I surfaced in time to see Damya, our fearsome Phoenician fighter, pick Elka up and heave her over the side. Then Meriel. Then Damya leaped over the side herself, warbling a joyful war cry and sending up an enormous splash. Others followed until the waters of Lake Sabatinus began to resemble the mosaics on the bathhouse wall of the ludus, replete with frolicking nymphs.
“Victrix!” One young patrician shouted at me from the deck of the barge, leaning far out over the water with a jewel-set goblet sloshing over with drink. “A cup for your bravery!”

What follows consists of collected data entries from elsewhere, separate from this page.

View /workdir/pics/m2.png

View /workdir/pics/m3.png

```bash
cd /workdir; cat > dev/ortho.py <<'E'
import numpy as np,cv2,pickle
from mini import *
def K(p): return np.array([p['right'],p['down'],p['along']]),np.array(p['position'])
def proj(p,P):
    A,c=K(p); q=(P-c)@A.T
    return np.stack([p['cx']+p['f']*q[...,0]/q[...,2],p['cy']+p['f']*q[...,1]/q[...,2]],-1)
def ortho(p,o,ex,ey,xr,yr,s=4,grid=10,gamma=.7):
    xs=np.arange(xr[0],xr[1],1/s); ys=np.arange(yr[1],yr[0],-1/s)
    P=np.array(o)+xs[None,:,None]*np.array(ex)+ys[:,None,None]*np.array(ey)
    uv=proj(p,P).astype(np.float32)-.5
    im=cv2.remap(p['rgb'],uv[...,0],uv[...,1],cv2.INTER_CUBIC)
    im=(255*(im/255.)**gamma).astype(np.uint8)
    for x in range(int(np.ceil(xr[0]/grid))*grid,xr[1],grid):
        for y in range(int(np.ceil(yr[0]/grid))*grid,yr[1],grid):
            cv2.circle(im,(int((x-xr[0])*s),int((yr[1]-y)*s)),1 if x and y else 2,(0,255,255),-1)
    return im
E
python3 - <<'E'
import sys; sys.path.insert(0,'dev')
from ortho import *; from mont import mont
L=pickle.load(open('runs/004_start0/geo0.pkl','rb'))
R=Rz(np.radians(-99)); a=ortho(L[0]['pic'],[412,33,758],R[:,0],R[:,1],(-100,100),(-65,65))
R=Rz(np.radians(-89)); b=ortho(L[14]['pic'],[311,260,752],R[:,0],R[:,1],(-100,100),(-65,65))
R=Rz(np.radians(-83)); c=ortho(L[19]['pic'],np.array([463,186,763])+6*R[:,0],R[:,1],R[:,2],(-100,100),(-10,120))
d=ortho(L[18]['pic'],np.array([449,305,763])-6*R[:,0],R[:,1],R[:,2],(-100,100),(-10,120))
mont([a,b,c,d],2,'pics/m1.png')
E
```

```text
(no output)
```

I swam beneath his outstretched arm and reached for the cup, but he yanked it out of my grasp and leaned further out over me, a lascivious grin on his face.
“Uh!” he said, licking his lips. “After a kiss for your beauty!”
“Beauty doesn’t win battles, sir.” I smiled up at him sweetly. “But strong legs and a fearless heart can overcome a wobbling mast-pole.” With that, I snatched the cup from his hands and drank the wine in one gulp.
His grin froze on his face, and his friends howled with drunken laughter.
I swam back toward the rest of the girls, and the expression on Elka’s face told me she’d heard the exchange. My actual stunt with the wobbling mast-pole, she apparently found far less amusing.
“You know, you could have been killed when that sail fell,” she said.
I shook the wet hair back off my face and nodded. “I know,” I said. “But Tanis probably would have been, if I hadn’t helped her.”
Ajani swam up to tread water in front of us. “That’s the kind of help that gets you hauled out of the arena facedown by hooks,” she said. “Elka’s right. You could have let her fend for herself.”
“I could have. But I decided not to.” I grinned, unwilling to let their scolding mute my good mood. “And that’s what this is all about, isn’t it?”
“What?” Elka asked.
“The right to decide for ourselves!” I splashed a handful of water at her. “As soon as Achillea receives the deed to the ludus from Caesar, we’re free!”
“You’re not, little fox,” Elka reminded me. “That was the idiotic deal you made.”
“Shush. Be kind,” Ajani admonished. “I for one am glad of her idiocy.”
“See?” I said. “And at least I’m more free than I was. More free than they are.” I nodded at the Amazona boat deck, where our adversaries still stood, sulky and defeated. “And I intend to make the most of that.”
We paddled languidly back and forth in front of the pleasure barge for a while longer. The revelers poured down wine and tossed sweets to us, and Sorcha indulged the revelry for longer than I thought she would. Finally, with a signal blast from a conch shell, we made our way back to the ludus shore. The naumachia certainly hadn’t gone as planned, but it had managed to fulfill its purpose of entertaining a barge-load of high-society butterflies.